より重い責務とともに進む日々は当然ながら、決して平坦な道のりではない。低空飛行を続けたチームにあって、健斗もまたもがき苦しんでいた。3月10日の広島戦、自陣ペナルティーエリア内で犯したパスミス。決勝点の原因を招いた張本人は敗戦後のピッチで、厳しい声の数々を浴びせられることとなる。ロッカールームから姿を現したのは、他の全選手がスタジアムを後にしてからしばらく経ってのこと。「近くしか見えていなくて、パスを通して前に運べばチャンスになると思っていたので…」。目を背けることなく、己と向き合った。
「サッカーはメンタルのスポーツで、自分をいかに最高の状態に持っていくかだと思います。いろいろな経験をして学んでいきます。今日のことを絶対に次につなげないといけないです」
悔恨の念もまた、進化に向けた燃料となる。「以前だったらミスを重ねてどんどん悪くなっていったと思います。でもその中で、やれることをやろうと割り切ってプレーできました」。広島戦でのミスから2ヶ月後、満員の聖地で示した姿勢もまた、健斗が刻んだ成長の証だ。「悪いなりにも」という言葉を連ねていることからもわかるように、ここ数試合のパフォーマンスは決して満足のいくものではないだろう。だからこそ、5月に入って勝利を2つ重ねた事実は大きな意味を持つ。「結果が出れば自信になる。結果にこだわっていきたい」。そう言って健斗は、次なる戦いを見据えていた。
「ホームなので、しっかりと勝って第2戦に向かいたい」。上海上港と対峙する“前半90分”を前に、健斗はシンプルな言葉に決意を込めた。アントラーズの歴史に新たな章を書き加えるために、是が非でも乗り越えなければならない大一番。「名前を見れば、すごい選手もいます。でも自分も世界を目指している中で、そういう選手と今後も対戦していくことになるので。気にせずにやっていきたいです」。高みを目指し続ける22歳にとってもまた、真価を問われる戦いだ。

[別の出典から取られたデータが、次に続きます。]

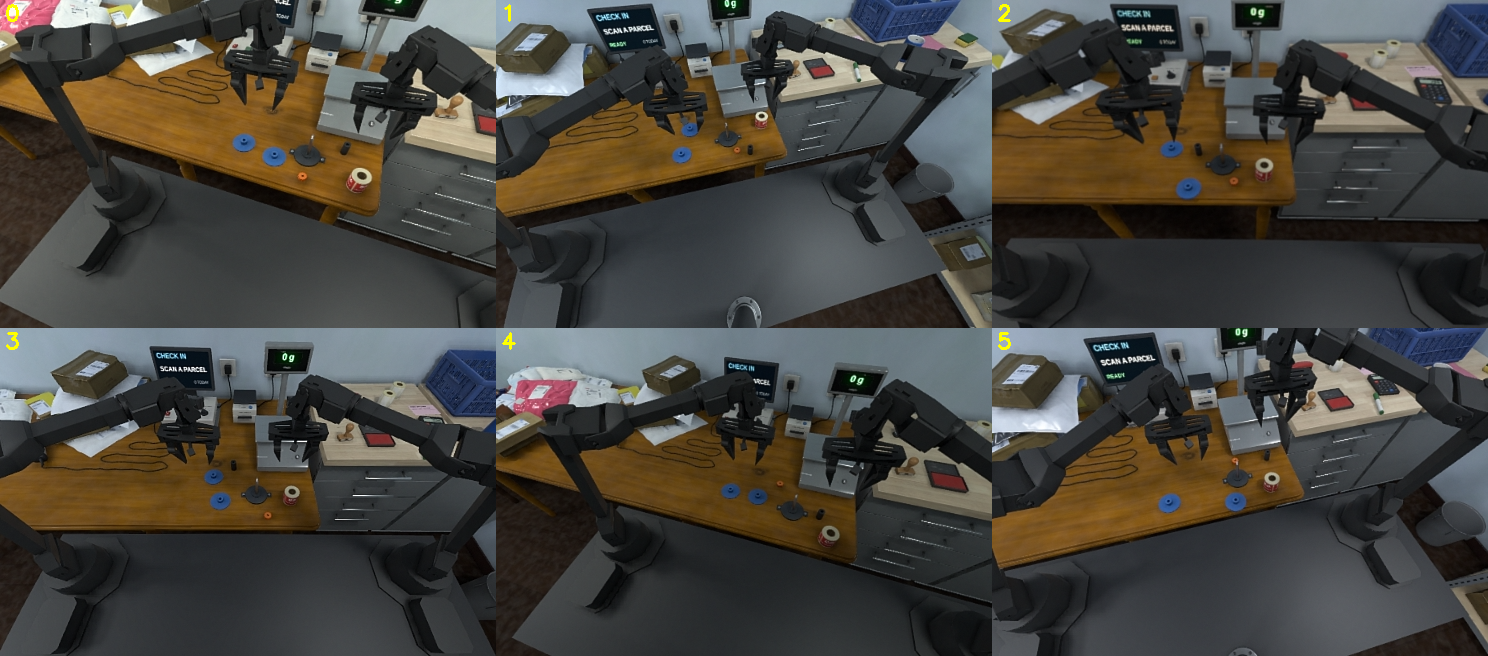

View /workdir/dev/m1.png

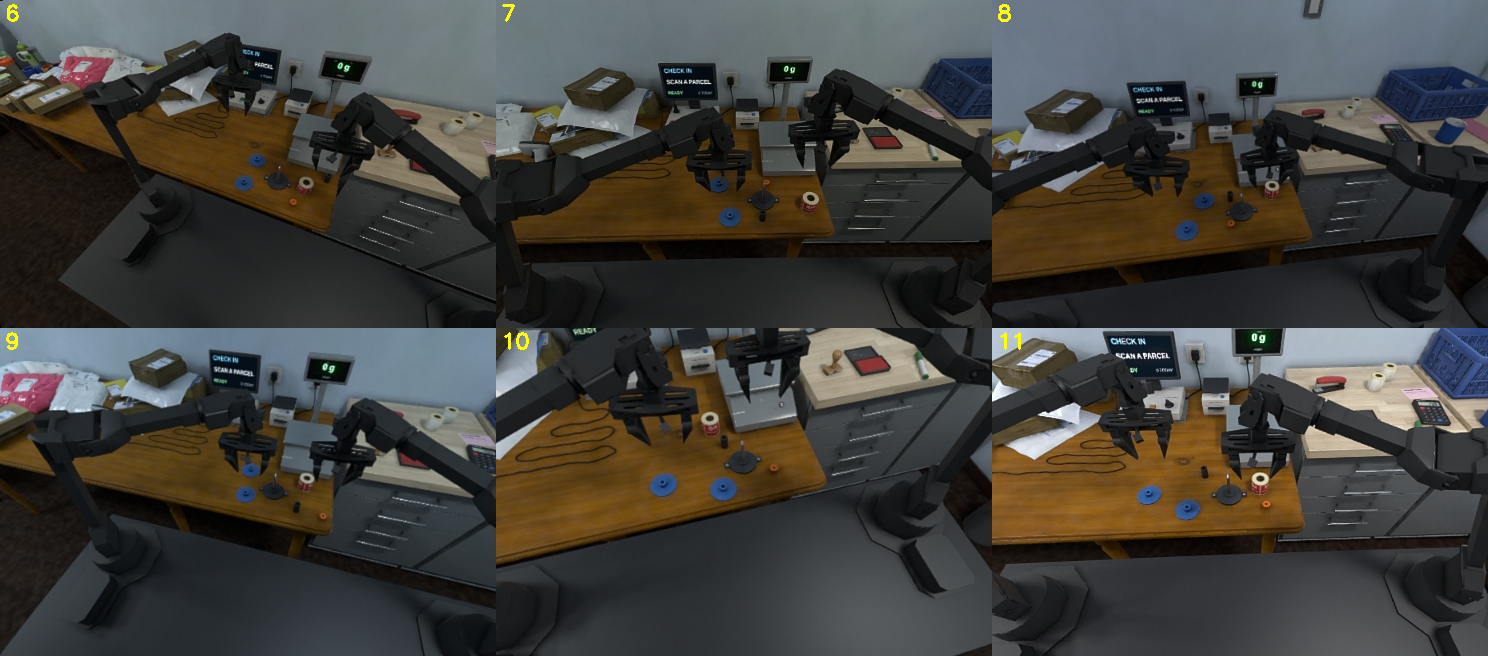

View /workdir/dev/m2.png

定位置奪取から歩んできたこの1年、刻み込んだ悔しさと決意、そして進化の証。聖地のピッチに全てを解き放った先に、新たな景色が待っているはずだ。「チームを勝たせることができる選手になる」。描き出した理想像へ、一歩でも二歩でも近づくために――。健斗は今夜も、勝利だけを目指して闘い続ける。